Critical Overview
When Gorilla, My Love, the collection of short stories which includes ‘‘Blues Ain’t No Mockin Bird,’’ was published in 1972, it was hailed by critics as a powerful portrayal of the experience of blacks in America. A writer in the Saturday Review remarked that the book was ‘‘among the best portraits of black life to appear in some time.’’
No full-length study of ‘‘Blues Ain’t No Mockin Bird’’ has been completed, but critical discussion of Bambara as a short story writer generally concur on one point: Bambara is exemplary for her ability to capture the dialects and speech patterns of the characters she portrays. In an essay, ‘‘Youth in Toni Cade Bambara’s Gorilla, My Love,’’ Nancy D. Hargrove writes that Bambara’s narrators speak ‘‘conversationally and authentically.’’ Anne Tyler, herself a fiction writer, praises ‘‘the language of her characters, which is so startlingly beautiful without once striking a false note.’’ In an essay in Black Women Writers, Ruth Elizabeth Burks comments of Bambara’s range and dexterity in portraying languages. According to Burks, all of Bambara’s works ‘‘uses language to particularize and individualize the voices of the people wherever they are—on a New York City street, crossing the waters of the Pacific, amid the red salt clay of the Louisiana earth. . .’’ One critic, Caren Dybek, claims that Bambara ‘‘possesses one of the finest ears for the nuances of black English.’’ In her ability to capture the particular cadences and rhythms of her character’s speech, Bambara has been compared to Mark Twain and Zora Neale Hurston.

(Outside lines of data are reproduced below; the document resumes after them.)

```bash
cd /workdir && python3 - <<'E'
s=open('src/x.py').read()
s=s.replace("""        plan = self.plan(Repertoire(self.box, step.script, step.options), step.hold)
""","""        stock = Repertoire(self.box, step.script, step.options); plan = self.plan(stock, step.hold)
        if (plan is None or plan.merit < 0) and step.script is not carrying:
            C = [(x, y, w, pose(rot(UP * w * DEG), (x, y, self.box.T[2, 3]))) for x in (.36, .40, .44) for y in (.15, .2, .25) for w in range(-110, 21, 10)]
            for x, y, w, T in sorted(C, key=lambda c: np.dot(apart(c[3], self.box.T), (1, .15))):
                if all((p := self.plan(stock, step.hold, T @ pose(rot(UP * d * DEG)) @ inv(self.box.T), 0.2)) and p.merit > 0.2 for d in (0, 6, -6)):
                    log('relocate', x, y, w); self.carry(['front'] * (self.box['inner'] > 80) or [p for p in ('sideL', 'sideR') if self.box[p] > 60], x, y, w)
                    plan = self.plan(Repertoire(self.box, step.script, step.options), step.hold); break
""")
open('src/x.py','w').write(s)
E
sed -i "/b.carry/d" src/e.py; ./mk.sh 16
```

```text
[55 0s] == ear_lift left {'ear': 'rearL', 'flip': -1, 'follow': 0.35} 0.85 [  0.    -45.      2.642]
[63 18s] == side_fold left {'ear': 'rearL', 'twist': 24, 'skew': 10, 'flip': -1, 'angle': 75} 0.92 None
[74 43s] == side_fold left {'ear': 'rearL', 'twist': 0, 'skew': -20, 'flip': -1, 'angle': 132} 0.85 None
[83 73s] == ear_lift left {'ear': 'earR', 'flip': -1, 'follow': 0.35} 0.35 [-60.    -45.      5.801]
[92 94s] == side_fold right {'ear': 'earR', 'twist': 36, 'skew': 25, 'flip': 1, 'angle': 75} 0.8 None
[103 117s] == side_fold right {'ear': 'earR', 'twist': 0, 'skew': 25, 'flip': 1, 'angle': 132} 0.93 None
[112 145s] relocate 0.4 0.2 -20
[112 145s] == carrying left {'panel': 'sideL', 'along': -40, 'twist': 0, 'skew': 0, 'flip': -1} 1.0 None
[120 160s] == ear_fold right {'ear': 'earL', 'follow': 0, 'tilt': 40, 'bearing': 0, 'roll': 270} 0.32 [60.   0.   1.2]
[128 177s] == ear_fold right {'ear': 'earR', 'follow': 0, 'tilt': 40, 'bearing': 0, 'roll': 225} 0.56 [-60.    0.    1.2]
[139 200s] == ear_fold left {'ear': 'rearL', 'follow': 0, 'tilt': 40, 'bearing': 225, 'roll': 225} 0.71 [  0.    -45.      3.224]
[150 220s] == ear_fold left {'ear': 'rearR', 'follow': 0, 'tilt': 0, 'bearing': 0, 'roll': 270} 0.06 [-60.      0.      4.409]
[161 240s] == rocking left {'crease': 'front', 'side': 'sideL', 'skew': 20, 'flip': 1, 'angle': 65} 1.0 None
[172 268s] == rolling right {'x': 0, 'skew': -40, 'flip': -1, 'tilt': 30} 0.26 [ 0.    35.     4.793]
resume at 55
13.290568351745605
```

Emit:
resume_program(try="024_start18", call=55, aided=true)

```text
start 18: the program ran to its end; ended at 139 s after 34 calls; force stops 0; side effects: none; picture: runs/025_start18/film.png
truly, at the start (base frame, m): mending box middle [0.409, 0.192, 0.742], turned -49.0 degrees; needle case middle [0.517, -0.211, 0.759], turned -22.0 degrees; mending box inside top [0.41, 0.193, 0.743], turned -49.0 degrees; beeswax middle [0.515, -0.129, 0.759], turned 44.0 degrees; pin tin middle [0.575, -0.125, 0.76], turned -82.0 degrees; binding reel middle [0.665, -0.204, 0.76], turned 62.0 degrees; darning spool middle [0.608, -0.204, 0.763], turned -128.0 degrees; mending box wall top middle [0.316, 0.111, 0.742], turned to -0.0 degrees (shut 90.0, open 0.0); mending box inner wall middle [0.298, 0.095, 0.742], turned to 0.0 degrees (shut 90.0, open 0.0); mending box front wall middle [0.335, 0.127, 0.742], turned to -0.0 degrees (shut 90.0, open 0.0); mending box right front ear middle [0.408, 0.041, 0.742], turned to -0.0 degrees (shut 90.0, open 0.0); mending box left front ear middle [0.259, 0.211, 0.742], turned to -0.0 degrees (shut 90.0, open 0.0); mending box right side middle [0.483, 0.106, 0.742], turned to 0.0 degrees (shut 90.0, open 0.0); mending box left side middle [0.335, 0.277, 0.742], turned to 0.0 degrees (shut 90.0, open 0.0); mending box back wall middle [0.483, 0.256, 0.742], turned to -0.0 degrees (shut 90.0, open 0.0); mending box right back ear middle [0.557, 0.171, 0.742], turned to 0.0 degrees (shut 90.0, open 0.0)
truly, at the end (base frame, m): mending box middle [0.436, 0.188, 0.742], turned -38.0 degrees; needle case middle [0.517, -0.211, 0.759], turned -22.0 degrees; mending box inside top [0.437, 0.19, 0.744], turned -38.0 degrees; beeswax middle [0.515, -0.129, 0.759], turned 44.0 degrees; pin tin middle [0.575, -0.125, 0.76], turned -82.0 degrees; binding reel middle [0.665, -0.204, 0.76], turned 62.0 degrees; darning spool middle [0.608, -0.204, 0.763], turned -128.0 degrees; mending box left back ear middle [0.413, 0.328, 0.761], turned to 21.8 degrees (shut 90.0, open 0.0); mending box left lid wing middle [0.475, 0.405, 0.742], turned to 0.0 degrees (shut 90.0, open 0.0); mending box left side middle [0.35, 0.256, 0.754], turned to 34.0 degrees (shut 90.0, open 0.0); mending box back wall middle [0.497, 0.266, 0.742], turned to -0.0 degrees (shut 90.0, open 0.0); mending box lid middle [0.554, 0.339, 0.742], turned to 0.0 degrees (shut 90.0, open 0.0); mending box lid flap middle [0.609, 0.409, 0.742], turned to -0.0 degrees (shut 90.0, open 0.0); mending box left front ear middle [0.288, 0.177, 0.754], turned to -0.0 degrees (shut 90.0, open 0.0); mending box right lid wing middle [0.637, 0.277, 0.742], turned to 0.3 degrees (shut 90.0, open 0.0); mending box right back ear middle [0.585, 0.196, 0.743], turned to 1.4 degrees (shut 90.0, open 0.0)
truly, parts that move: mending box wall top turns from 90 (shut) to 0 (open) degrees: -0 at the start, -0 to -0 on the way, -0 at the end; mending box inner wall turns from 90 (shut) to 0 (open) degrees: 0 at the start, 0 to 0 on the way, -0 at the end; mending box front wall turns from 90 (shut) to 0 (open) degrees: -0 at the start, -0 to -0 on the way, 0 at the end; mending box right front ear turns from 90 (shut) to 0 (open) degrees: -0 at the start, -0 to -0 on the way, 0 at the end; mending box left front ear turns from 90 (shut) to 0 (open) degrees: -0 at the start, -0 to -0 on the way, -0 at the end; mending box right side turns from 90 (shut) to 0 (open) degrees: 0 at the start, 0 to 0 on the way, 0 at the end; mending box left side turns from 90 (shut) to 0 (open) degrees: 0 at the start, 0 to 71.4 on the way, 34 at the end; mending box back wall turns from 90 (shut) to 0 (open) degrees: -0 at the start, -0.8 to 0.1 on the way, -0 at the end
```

Critics also consider Bambara’s representations of black communities and concern with the formation of black identities. Burks argues that Bambara is less concerned with issues of race and class than many other black women writers: ‘‘Bambara appears less concerned with mirroring the black existence in American than in chronicling’the movement’ intended to improve and change that existence.’’ Burks argues that Bambara’s role is comparable to that of the griot, an African term for one who preserves history through story-telling. Bambara, Burk claims, ‘‘perpetuates the struggle of her people by literally recording it in their own voices.’’ Burk also notes that Bambara considers the limits of language as a way to gain independence. An ‘‘innate spirituality’’ must accompany an awareness of the power of words if blacks are to succeed in their quest for freedom. In a study of American women writers, American Women Writing Fiction, Martha M. Vertreace examines Bambara’s definitions of identity and community. According to Vertreace, Bambara’s sense of identity, defined as ‘‘personal definition within the context of community,’’ is one of her consuming interests. The strength of her female characters stems from the ‘‘lessons women learn from communal interaction,’’ not from an essential ‘‘feminine’’ trait they are born with. Thus, Vertreace claims, identity ‘‘is achieved, not bestowed.’’ Bambara’s concern with pedagogy and teaching, the centrality of community in her stories and her portrayal of the struggle to achieve despite seemingly overwhelming situations are all evidence of this definition of identity. While other writers ‘‘paint a picture of black life in contemporary black settings,’’ Bambara’s stories ‘‘portray women who struggle with issues and learn from them.’’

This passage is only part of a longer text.